As Nicholas Taleb wrote in The Black Swan, his brilliant, irreverent book of 2006:
“Globalization creates interlocking fragility while reducing volatility and giving the appearance of stability. In other words, it creates devastating Black Swans. We’ve never lived before under the threat of a global collapse. Financial Institutions have been merging into a smaller number of very large banks. Almost all banks are interrelated. So the financial ecology is swelling into gigantic, incestuous, bureaucratic banks - when one fails, they all fall. The increased concentration among banks seems to have the effect of making financial crisis less likely, but when they happen they are more global in scale and hit us very hard…True, we now have fewer failures, but when they occur ….I shiver at the thought.”

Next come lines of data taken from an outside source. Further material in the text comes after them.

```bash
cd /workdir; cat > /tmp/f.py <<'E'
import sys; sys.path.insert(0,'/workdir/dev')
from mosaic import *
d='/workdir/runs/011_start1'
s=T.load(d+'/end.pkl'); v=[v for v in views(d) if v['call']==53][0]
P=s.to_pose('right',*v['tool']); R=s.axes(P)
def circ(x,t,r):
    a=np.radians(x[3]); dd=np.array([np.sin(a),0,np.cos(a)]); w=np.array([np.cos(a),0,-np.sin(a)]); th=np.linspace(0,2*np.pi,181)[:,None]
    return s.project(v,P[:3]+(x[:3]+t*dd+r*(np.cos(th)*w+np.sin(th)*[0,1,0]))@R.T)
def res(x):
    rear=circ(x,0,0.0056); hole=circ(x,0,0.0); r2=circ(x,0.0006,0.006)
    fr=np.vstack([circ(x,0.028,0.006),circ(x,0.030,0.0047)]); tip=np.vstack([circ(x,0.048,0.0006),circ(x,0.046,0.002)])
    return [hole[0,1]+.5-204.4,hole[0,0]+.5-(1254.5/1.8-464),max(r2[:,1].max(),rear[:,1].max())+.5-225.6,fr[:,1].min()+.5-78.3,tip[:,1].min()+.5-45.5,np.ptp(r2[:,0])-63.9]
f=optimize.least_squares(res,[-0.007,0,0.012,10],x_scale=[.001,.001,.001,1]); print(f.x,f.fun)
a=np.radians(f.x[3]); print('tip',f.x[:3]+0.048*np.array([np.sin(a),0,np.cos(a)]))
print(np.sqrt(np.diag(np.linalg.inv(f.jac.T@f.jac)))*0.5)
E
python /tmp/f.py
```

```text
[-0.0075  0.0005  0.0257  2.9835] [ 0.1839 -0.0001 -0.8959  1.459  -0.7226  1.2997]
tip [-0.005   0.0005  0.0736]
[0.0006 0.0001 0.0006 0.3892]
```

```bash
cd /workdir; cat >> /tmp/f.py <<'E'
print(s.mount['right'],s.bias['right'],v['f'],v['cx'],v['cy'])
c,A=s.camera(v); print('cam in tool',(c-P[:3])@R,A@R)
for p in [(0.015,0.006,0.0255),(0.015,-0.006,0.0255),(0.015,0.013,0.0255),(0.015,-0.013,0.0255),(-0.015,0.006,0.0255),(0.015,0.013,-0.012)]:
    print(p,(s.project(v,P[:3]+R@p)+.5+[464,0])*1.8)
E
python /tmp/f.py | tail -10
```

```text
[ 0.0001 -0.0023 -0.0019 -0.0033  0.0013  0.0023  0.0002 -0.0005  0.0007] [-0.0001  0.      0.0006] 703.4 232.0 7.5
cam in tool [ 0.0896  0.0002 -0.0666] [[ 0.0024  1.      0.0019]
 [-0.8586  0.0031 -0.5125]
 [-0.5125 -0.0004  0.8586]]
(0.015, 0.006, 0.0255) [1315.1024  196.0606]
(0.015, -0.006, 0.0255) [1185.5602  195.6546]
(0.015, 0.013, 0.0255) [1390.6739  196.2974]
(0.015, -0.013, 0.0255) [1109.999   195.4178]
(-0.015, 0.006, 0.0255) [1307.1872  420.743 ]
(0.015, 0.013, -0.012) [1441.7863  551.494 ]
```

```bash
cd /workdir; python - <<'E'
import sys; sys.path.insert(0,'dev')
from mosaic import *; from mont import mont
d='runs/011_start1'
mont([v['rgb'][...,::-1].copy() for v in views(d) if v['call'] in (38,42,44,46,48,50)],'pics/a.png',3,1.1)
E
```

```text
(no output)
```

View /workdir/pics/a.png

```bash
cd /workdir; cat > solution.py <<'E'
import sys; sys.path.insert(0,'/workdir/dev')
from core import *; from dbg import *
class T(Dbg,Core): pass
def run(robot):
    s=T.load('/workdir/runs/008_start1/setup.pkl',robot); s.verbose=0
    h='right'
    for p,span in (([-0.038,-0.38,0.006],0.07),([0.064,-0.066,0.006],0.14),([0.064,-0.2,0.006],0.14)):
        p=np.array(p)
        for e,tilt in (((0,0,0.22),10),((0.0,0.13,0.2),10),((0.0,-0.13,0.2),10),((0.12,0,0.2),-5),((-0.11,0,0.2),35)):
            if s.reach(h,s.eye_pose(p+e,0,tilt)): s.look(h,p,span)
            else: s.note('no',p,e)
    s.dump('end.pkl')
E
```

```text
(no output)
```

Taleb shivered - and now the whole world is shivering. The threat of a global collapse has never been closer. The last global collapse led to the Great Depression, which lasted from 1929 until the US’ entry into World War II in 1941.

The world’s in the midst of a Black Swan event, and people who fail to recognize what’s happening will suffer catastrophic consequences. According to Taleb, a Black Swan event has 3 attributes:
1. It’s an outlier, as it lies outside the realm of regular expectations, because nothing in the past can convincingly point to its possibility.
2. It carries an extreme impact.
3. In spite of its outlier status, human nature makes us concoct explanations for its occurrence after the fact, making it explainable and predictable.
Taleb makes the case that most “experts” believe we live in a normal distribution world - but the world’s really dominated by Black Swan events, which should occur only rarely in the long tail of the normal distribution curve. Based on the last ten years, I would have to agree with Mr. Taleb:
- 1998: Long Term Capital Management
- 2000: Dot-com bubble
- 2001: 9/11 attacks
- 2005: Housing bubble
- 2008 : Financial implosion
I believe that these extreme events are interrelated, and have built upon each other to leave us in our current precarious position. We’ve become a “Black Swan Nation.”